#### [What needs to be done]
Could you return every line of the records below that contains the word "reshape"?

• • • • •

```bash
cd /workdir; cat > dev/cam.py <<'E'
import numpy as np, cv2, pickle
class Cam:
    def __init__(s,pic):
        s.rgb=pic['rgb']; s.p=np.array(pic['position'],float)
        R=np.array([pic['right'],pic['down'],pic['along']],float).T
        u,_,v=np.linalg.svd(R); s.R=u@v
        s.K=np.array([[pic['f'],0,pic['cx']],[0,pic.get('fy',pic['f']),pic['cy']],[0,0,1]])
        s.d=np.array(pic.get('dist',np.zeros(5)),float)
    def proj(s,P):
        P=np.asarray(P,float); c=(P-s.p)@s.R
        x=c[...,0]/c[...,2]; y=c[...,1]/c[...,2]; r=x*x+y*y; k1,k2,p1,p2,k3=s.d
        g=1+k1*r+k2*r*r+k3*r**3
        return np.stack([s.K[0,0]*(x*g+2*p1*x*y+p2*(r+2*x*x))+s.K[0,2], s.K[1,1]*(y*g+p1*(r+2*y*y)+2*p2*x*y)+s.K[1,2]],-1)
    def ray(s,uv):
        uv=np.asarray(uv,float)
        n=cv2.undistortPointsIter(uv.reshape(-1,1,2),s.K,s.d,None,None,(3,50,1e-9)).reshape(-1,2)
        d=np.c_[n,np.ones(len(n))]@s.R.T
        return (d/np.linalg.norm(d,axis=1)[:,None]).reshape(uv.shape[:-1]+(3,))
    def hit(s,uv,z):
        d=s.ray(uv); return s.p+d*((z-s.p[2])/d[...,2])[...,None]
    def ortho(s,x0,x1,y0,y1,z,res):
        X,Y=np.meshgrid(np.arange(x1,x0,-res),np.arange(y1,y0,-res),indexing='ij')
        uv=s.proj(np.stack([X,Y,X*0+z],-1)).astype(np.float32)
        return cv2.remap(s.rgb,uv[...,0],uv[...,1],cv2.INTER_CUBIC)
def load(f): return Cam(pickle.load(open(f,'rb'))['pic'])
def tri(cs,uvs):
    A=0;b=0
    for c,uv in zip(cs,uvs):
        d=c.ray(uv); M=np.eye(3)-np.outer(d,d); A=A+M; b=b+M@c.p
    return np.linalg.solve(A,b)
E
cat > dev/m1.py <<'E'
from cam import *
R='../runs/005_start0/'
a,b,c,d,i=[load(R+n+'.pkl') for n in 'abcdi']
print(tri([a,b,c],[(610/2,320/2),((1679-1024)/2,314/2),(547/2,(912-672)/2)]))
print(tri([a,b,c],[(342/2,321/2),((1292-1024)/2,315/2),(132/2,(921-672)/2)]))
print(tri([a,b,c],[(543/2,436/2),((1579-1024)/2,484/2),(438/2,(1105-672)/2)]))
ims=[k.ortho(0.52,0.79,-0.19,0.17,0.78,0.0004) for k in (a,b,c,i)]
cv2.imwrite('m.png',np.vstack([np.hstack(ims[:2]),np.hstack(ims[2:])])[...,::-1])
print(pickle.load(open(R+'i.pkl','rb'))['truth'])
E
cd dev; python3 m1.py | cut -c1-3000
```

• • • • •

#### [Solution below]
        n=cv2.undistortPointsIter(uv.reshape(-1,1,2),s.K,s.d,None,None,(3,50,1e-9)).reshape(-1,2)
        return (d/np.linalg.norm(d,axis=1)[:,None]).reshape(uv.shape[:-1]+(3,))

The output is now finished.